Apps should be added with qt_internal_add_app.
Starting with Qt 6.2.4 and Qt 6.3.0, a non-developer-build of Qt by default sets CMAKE_MESSAGE_LOG_LEVEL to NOTICE. To restore the more verbose output either configure Qt with -DCMAKE_MESSAGE_LOG_LEVEL=STATUS or --log-level=STATUS.
$ cmake /my/project/sources --log-level=STATUS
$ configure ...more options... -- --log-level=STATUS
Reporting build system issues
If you encounter an issue building Qt or your own project that uses Qt, please provide the following general information as well as any additional information as requested below:
- Operating system used:
- Target platform:
- Qt configure line / project configure line:
- Qt version / branch:
- CMake version:
- Ninja version:
- qmake version:
- Compiler version:
- macOS / iOS Xcode version:
- Android NDK / SDK version:
- WebAssembly Emscripten version:
Ninja: somethings rebuilds when it shouldn't
Try to replicate the scenario one more time, but make sure to add the -d explain flag when calling ninja. Share the standard output.
If Qt fails to configure
Follow the steps at CMake trace file, share the trace file, the CMakeCache.txt file and the stdout of running configure/cmake.
If Qt fails to build
Share the standard output of the build failure and the full command line of the failed build step.

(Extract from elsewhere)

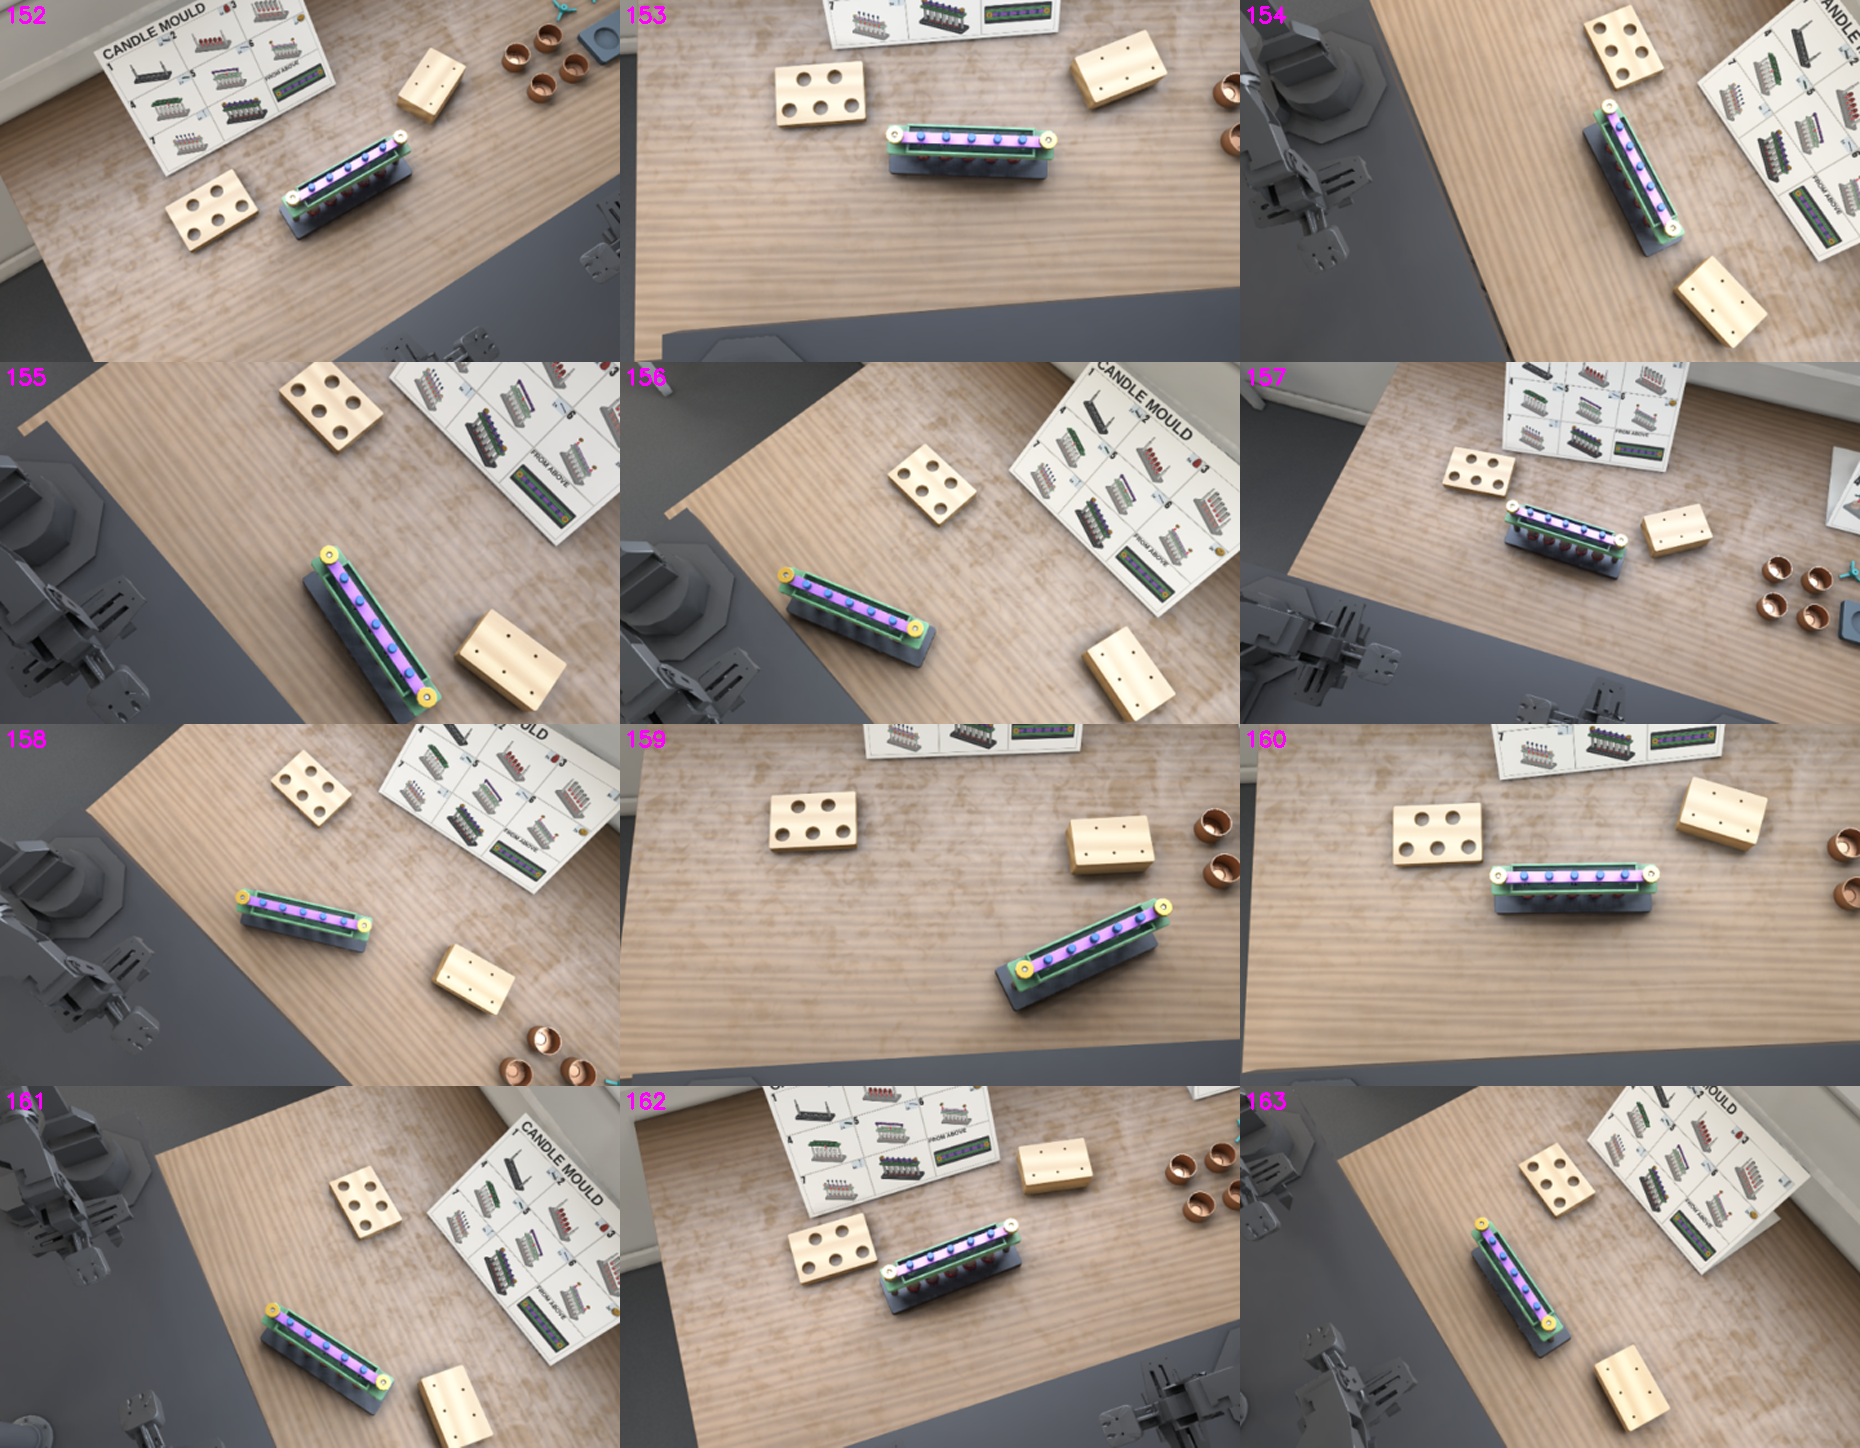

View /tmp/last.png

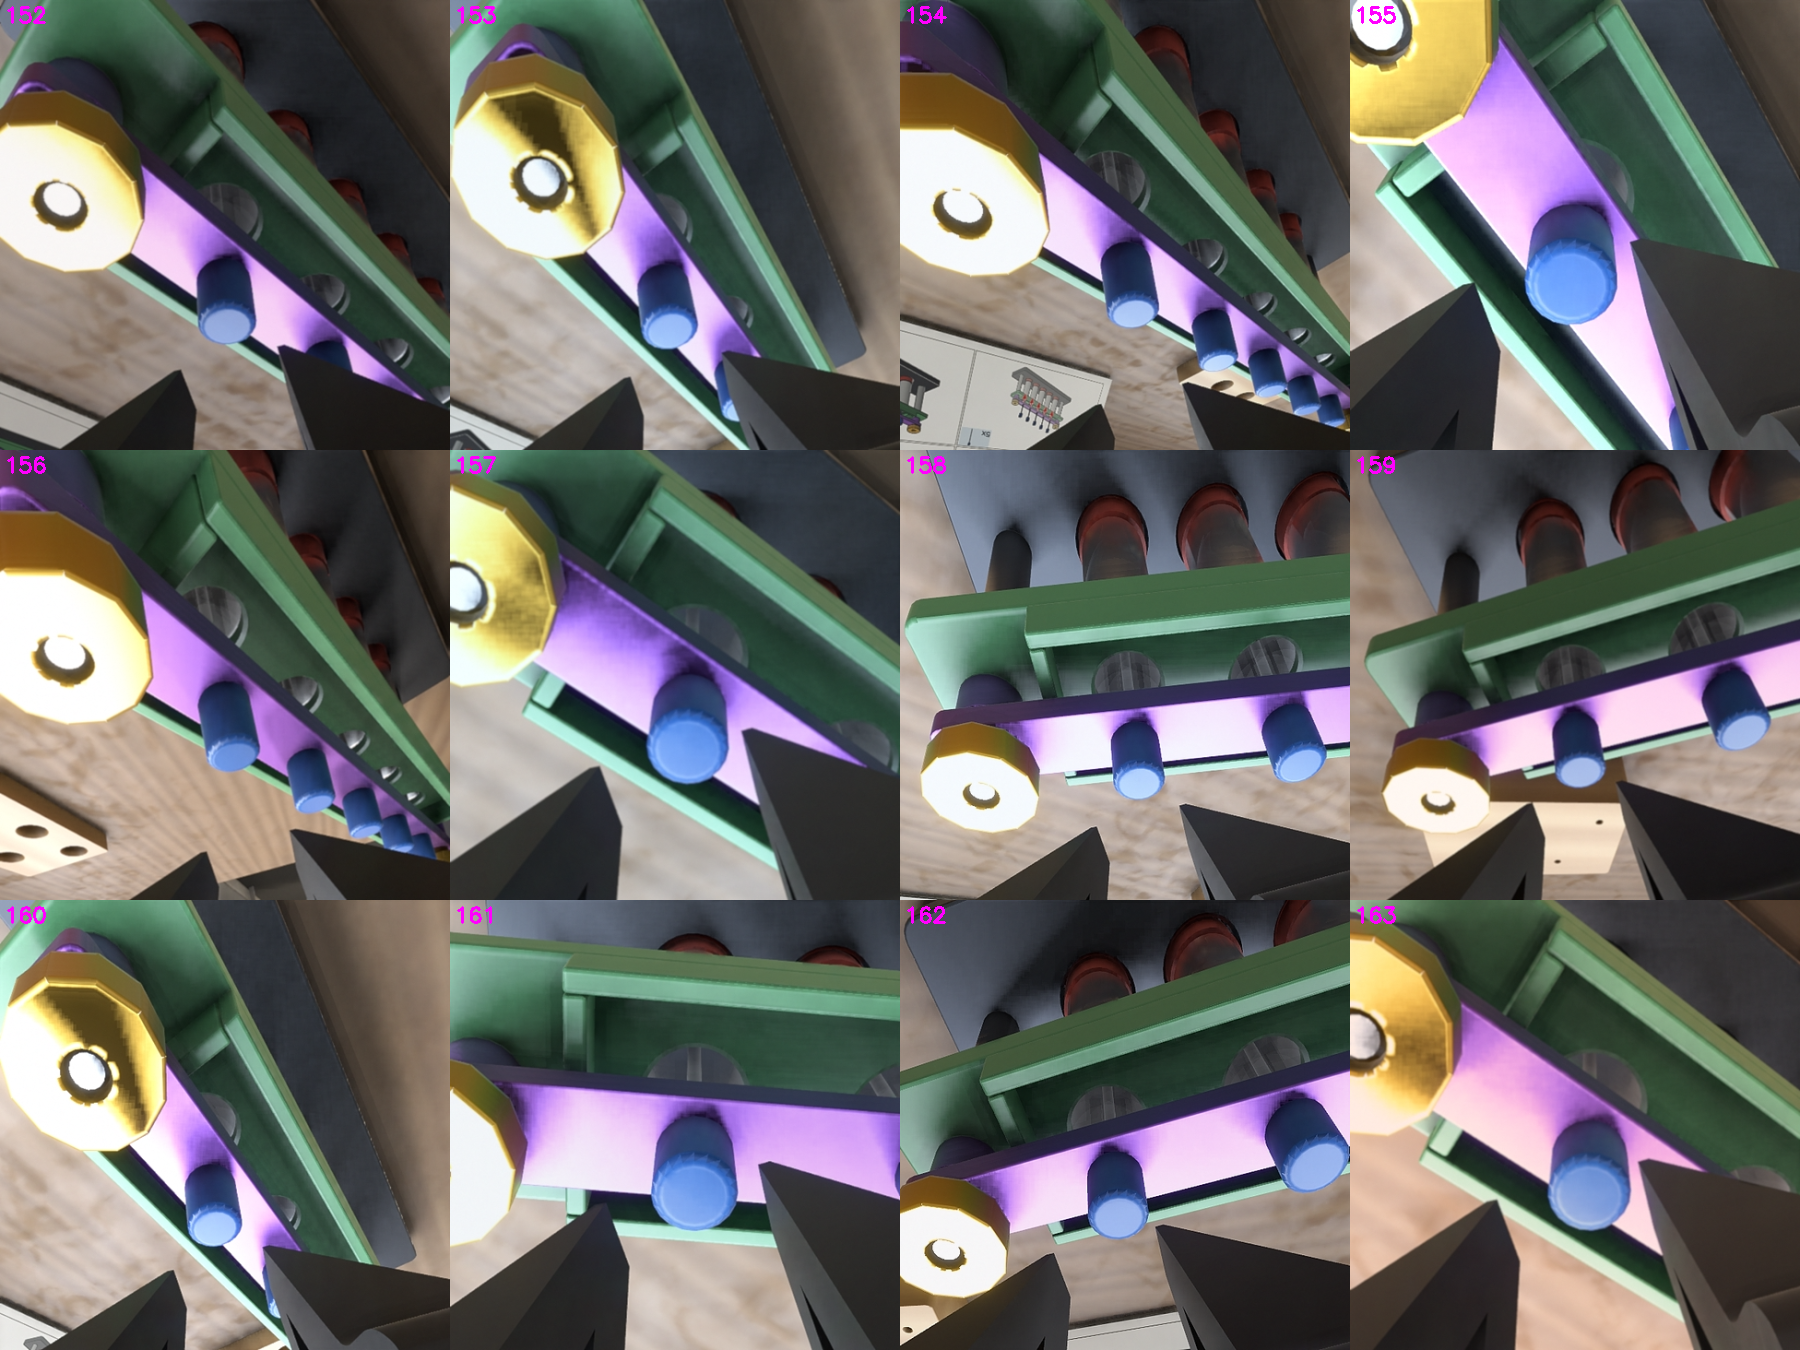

If a CMake project fails to configure
Share your project CMakeLists.txt files, follow the steps at CMake trace file, share the trace file, CMakeCache.txt file and the stdout of running CMake.
If a qmake project fails to configure
Share your project .pro/pri files, follow the steps at qmake trace file, share the trace file and the stdout of running qmake.